Заседания бюро кончались поздно ночью, когда городской транспорт уже не работал, и мы, члены бюро и секретари, шли через всю Москву пешком. Денег на такси у нас не было.

Помню, я долго стоял на углу Трубной и Цветного бульвара с Борей Хмельницким. (Будущий Робин Гуд был тогда секретарем комитета комсомола Щукинского училища.) Обсуждали дело студентки ГИТИСа, которая вела крайне неправедный образ жизни.

Борис посмотрел на часы:

— Пять. Через час поедут троллейбусы. Давай еще час поговорим о ком-нибудь. У нас в училище тоже есть пару блядей. И каких!

461. Так ведь совокупляются

То и дело приходилось тормозить ретивых секретарей первичных организаций: бюро ГИТИСа норовило исключить из комсомола Ларису Голубкину за то, что та несвоевременно уплатила взносы за гонорар, полученный за «Гусарскую балладу», бюро Института славистики исключило парня из комсомола за то, что тот наотрез отказался жениться… на члене бюро. В МГИМО «раскрыли» заговор с целью покушения на Хрущева (всего-навсего!), а в Институте иностранных языков четыре (!) раза раскрывали «притоны». Правда, в одном случае то, с чем мы столкнулись, вполне подходило под это название.

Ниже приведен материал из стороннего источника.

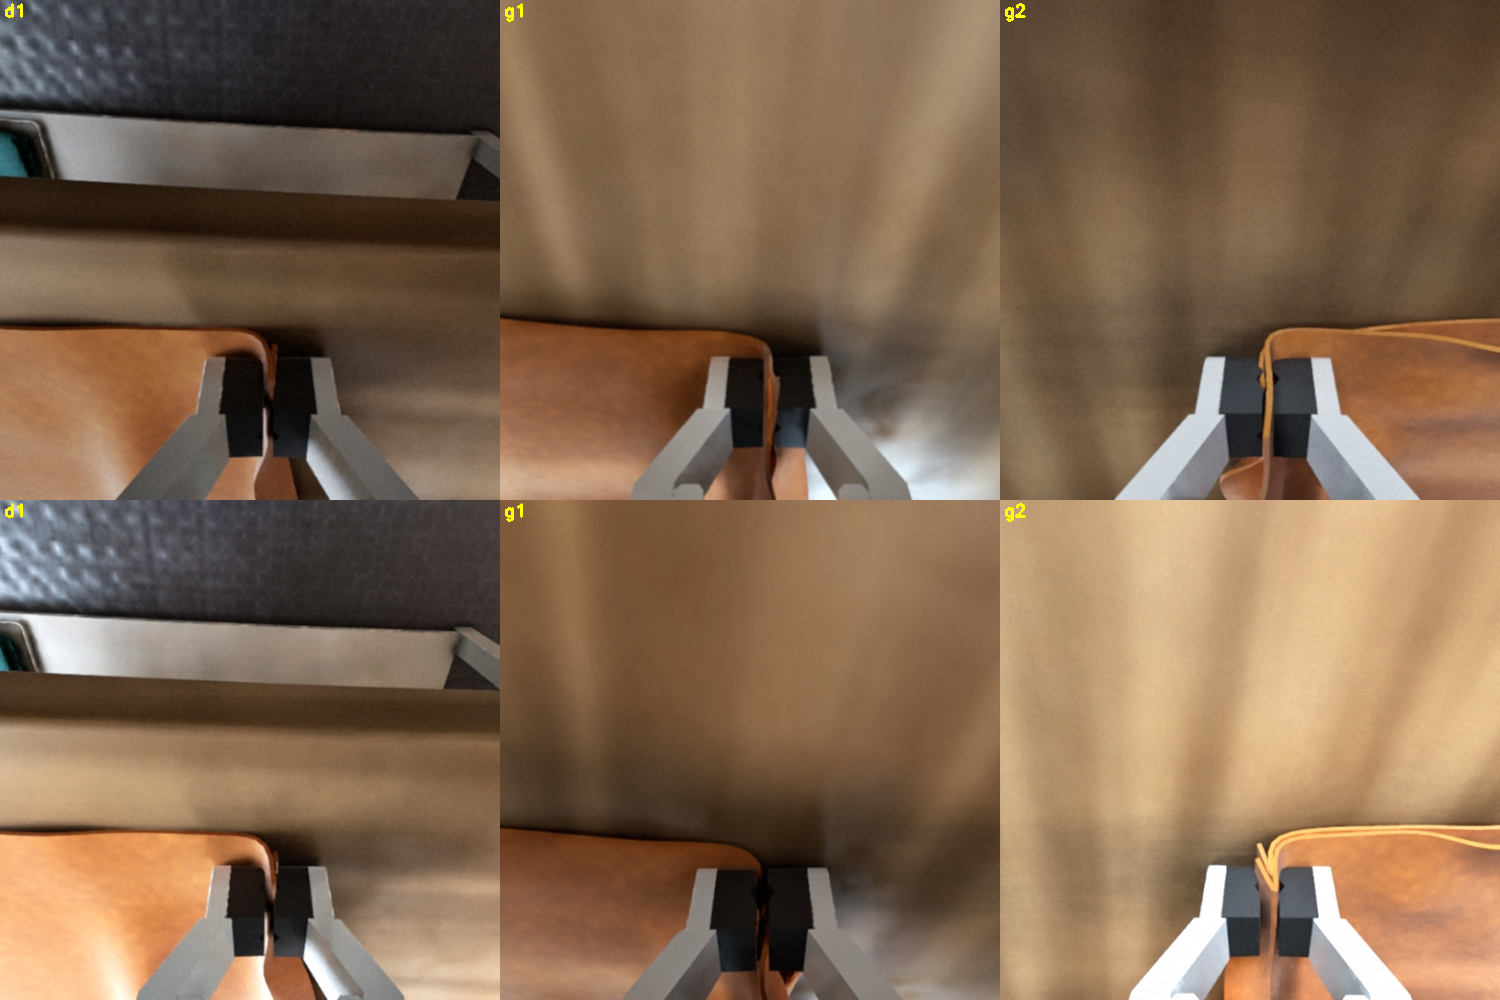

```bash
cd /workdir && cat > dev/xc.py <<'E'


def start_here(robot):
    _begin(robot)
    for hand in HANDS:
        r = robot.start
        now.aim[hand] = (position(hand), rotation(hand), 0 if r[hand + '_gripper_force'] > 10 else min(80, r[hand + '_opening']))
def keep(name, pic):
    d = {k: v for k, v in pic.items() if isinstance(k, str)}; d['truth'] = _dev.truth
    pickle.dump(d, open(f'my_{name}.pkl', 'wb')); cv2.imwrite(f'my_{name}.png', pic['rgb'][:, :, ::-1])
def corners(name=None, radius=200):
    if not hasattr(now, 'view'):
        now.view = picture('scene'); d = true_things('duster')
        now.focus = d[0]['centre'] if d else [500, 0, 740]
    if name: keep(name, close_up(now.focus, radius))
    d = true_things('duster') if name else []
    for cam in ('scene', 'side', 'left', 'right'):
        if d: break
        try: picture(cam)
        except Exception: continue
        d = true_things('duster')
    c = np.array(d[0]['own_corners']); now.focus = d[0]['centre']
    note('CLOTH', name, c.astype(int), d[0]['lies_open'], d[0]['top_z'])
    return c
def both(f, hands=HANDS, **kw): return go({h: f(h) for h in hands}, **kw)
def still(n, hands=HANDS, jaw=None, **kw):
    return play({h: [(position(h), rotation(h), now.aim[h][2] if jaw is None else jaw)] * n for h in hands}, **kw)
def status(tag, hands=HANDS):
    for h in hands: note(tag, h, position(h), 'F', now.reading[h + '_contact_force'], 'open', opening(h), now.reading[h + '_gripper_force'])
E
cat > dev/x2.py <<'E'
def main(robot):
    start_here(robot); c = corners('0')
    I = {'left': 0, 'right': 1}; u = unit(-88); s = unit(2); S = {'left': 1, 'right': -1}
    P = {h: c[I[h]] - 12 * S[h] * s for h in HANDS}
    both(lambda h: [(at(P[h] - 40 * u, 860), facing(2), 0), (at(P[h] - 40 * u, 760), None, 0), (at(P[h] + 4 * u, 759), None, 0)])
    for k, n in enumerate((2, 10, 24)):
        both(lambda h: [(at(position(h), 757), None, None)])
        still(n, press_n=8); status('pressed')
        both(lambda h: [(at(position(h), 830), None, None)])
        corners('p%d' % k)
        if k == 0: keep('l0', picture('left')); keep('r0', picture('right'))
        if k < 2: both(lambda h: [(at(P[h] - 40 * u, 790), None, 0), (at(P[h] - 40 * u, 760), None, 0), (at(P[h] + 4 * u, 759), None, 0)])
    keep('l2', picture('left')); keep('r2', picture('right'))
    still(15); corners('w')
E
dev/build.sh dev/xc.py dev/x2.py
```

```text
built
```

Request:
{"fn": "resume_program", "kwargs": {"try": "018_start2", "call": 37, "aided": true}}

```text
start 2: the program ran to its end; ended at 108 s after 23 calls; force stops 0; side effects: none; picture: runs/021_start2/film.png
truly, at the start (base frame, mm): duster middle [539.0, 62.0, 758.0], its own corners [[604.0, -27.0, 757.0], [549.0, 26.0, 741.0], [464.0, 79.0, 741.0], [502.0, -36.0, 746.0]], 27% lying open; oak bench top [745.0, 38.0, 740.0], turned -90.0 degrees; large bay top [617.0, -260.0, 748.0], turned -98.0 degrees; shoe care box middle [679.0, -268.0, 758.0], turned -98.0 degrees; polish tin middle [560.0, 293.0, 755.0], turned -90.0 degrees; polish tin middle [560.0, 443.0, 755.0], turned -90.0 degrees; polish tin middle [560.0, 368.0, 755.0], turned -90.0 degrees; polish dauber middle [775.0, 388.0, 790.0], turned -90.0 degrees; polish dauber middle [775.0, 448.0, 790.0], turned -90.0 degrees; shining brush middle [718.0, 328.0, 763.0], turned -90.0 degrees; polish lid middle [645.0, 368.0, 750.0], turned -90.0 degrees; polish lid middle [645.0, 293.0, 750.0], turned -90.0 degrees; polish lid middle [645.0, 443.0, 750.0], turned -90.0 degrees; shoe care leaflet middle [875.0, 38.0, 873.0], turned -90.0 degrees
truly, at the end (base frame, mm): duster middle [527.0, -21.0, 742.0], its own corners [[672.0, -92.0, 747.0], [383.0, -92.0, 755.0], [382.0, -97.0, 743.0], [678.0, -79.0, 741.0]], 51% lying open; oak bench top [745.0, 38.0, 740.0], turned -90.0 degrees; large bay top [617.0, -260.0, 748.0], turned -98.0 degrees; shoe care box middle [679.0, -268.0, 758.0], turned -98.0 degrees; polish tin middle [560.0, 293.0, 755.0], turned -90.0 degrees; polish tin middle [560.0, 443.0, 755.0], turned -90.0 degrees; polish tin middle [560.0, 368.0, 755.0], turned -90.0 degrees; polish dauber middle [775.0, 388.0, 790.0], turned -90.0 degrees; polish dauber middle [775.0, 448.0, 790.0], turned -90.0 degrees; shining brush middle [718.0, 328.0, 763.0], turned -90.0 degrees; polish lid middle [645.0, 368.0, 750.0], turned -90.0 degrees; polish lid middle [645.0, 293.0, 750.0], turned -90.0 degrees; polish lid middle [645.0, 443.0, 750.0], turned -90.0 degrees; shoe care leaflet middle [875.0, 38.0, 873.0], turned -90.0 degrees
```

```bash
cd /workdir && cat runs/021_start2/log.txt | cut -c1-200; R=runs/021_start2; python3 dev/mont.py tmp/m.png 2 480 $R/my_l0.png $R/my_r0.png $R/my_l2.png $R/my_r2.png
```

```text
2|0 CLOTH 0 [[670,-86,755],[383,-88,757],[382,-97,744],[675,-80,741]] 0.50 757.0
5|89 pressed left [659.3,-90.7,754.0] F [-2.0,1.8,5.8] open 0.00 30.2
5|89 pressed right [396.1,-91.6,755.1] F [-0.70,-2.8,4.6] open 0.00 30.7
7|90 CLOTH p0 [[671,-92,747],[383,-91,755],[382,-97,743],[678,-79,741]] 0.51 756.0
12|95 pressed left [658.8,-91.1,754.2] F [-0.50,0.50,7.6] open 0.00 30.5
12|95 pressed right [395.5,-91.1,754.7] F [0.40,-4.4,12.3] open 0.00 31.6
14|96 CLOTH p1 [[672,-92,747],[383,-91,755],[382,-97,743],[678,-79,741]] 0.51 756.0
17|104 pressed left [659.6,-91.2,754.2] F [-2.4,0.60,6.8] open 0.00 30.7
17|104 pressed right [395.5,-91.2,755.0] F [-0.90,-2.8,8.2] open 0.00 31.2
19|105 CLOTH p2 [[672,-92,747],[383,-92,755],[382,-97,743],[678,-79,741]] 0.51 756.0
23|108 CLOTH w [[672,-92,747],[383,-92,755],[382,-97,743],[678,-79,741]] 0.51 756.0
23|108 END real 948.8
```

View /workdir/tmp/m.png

Я спросил у секретаря иняза:

— Что у вас происходит на самом деле?

И он шепотом ответил:

— Так ведь совокупляются.

На самом деле вместо книжного «совокупляются» он употребил другое слово — на «е».

462. Как шьют солдатские шапки

Члены бюро покатываются со смеху. Я стою и не могу понять, что происходит.

Обсуждали ЧП на единственной в нашем интеллигентном районе фабрике. Называлась она «Красный воин», там шили солдатские шапки. Две девчонки, учащиеся техникума при фабрике, поругались, и одна засунула другой бутылку… попробуйте догадаться куда. Врач не засвидетельствовал никаких повреждений деликатного женского организма, несмотря на то, что жертве было всего 14 лет.

Заседание бюро райкома комсомола. Исключаем из комсомола виновную. Я веду заседание. Читаю мораль по поводу того, что «ты слабая девочка, и не в твоих интересах, чтобы мир был устроен так, чтобы диктовали сильные».

— Запомни мудрое житейское правило, — вещал я. — Как ты с людьми, так и они с тобой.

И вдруг девица завизжала: «Ой, пожалуйста не надо», а члены бюро покатились со смеху.

Смеялись долго. Оказывается, увлекшись пылкой речью, я не заметил, как локтем отодвинул штору, и взору присутствующих открылся подоконник, на котором стояла… пустая бутылка. И девица решила, что сейчас ее ожидает публичное возмездие.

463. У собаководов

— Слово предоставляется секретарю Фрунзенского райкома комсомола…

И моя фамилия.

Отказываться было глупо…

В райком часто приходили разнарядки на сидение в президиумах. Так получилось и в этот раз. Из горкома пришло указание направить одного из секретарей на всесоюзный слет (или съезд) собаководов. Отдельно было оговорено: без выступления. Поехал я.

Слет проходил в Клубе имени Дзержинского. Среди организаторов оказался мой бывший сотрудник по райкому Олег Гудим. Парень неординарный, с выдумкой. И он выдумал: вписал меня в списки выступающих, шутки ради. Он решил: когда объявят «Слово предоставляется такому-то, приготовиться следующему оратору», он подойдет к ведущему собрания и скажет, что произошла ошибка.

Но вмешался случай. Объявленный оратор отсутствовал, и слово предоставили сразу мне. Я направился к трибуне. Беда еще состояла в том, что я толком не слушал, о чем говорили до меня. Проходя мимо Олега, я мрачно процедил: «Убью».

И я начал говорить. О том, что наличие животных в доме благотворно влияет на воспитание подрастающего поколения. О том, что в школах необходимо приветствовать создание живых уголков. И прочие благие пожелания.

Потом на меня даже ссылались: «Правильный вопрос поставил представитель комсомола».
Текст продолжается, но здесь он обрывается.